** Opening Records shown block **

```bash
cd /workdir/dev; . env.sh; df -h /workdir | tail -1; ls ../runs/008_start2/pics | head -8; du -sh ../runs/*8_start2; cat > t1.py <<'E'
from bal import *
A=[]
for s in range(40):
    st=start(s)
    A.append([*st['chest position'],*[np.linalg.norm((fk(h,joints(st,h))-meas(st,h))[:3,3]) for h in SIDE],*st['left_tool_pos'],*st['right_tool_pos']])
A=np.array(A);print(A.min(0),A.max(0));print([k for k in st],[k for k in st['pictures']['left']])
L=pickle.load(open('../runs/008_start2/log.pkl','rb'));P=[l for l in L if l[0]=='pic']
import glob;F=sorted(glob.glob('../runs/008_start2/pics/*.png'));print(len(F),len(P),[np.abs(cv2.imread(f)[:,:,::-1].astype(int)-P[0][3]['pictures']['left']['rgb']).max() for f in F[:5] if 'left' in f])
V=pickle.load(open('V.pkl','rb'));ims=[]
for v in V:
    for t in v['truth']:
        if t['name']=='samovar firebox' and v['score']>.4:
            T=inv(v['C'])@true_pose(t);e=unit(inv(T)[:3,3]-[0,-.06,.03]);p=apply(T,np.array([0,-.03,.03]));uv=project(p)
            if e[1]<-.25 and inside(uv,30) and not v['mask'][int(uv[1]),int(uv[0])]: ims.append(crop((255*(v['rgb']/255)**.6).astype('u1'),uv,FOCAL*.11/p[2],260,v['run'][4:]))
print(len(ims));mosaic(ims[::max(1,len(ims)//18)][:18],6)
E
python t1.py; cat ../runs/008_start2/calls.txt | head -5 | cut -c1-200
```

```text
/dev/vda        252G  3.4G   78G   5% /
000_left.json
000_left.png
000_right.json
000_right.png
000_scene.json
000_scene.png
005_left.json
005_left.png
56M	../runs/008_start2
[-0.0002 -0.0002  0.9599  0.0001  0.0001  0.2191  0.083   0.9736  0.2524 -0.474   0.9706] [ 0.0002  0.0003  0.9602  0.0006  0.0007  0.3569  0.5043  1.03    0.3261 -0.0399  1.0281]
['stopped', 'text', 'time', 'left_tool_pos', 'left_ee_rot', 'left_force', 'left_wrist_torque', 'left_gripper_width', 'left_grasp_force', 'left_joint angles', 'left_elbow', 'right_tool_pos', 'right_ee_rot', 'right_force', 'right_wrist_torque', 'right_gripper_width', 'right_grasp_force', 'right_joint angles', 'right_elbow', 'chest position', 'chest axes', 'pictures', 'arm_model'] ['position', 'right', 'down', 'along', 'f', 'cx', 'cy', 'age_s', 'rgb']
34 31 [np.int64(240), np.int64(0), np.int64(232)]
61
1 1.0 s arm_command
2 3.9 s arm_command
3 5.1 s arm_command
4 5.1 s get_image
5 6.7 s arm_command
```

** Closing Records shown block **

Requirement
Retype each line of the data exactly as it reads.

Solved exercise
```bash
cd /workdir/dev; . env.sh; df -h /workdir | tail -1; ls ../runs/008_start2/pics | head -8; du -sh ../runs/*8_start2; cat > t1.py <<'E'
from bal import *
A=[]
for s in range(40):
    st=start(s)
    A.append([*st['chest position'],*[np.linalg.norm((fk(h,joints(st,h))-meas(st,h))[:3,3]) for h in SIDE],*st['left_tool_pos'],*st['right_tool_pos']])
A=np.array(A);print(A.min(0),A.max(0));print([k for k in st],[k for k in st['pictures']['left']])
L=pickle.load(open('../runs/008_start2/log.pkl','rb'));P=[l for l in L if l[0]=='pic']
import glob;F=sorted(glob.glob('../runs/008_start2/pics/*.png'));print(len(F),len(P),[np.abs(cv2.imread(f)[:,:,::-1].astype(int)-P[0][3]['pictures']['left']['rgb']).max() for f in F[:5] if 'left' in f])
V=pickle.load(open('V.pkl','rb'));ims=[]
for v in V:
    for t in v['truth']:
        if t['name']=='samovar firebox' and v['score']>.4:
            T=inv(v['C'])@true_pose(t);e=unit(inv(T)[:3,3]-[0,-.06,.03]);p=apply(T,np.array([0,-.03,.03]));uv=project(p)
            if e[1]<-.25 and inside(uv,30) and not v['mask'][int(uv[1]),int(uv[0])]: ims.append(crop((255*(v['rgb']/255)**.6).astype('u1'),uv,FOCAL*.11/p[2],260,v['run'][4:]))
print(len(ims));mosaic(ims[::max(1,len(ims)//18)][:18],6)
E
python t1.py; cat ../runs/008_start2/calls.txt | head -5 | cut -c1-200
```

```text
/dev/vda        252G  3.4G   78G   5% /
000_left.json
000_left.png
000_right.json
000_right.png
000_scene.json
000_scene.png
005_left.json
005_left.png
56M	../runs/008_start2
[-0.0002 -0.0002  0.9599  0.0001  0.0001  0.2191  0.083   0.9736  0.2524 -0.474   0.9706] [ 0.0002  0.0003  0.9602  0.0006  0.0007  0.3569  0.5043  1.03    0.3261 -0.0399  1.0281]
['stopped', 'text', 'time', 'left_tool_pos', 'left_ee_rot', 'left_force', 'left_wrist_torque', 'left_gripper_width', 'left_grasp_force', 'left_joint angles', 'left_elbow', 'right_tool_pos', 'right_ee_rot', 'right_force', 'right_wrist_torque', 'right_gripper_width', 'right_grasp_force', 'right_joint angles', 'right_elbow', 'chest position', 'chest axes', 'pictures', 'arm_model'] ['position', 'right', 'down', 'along', 'f', 'cx', 'cy', 'age_s', 'rgb']
34 31 [np.int64(240), np.int64(0), np.int64(232)]
61
1 1.0 s arm_command
2 3.9 s arm_command
3 5.1 s arm_command
4 5.1 s get_image
5 6.7 s arm_command
```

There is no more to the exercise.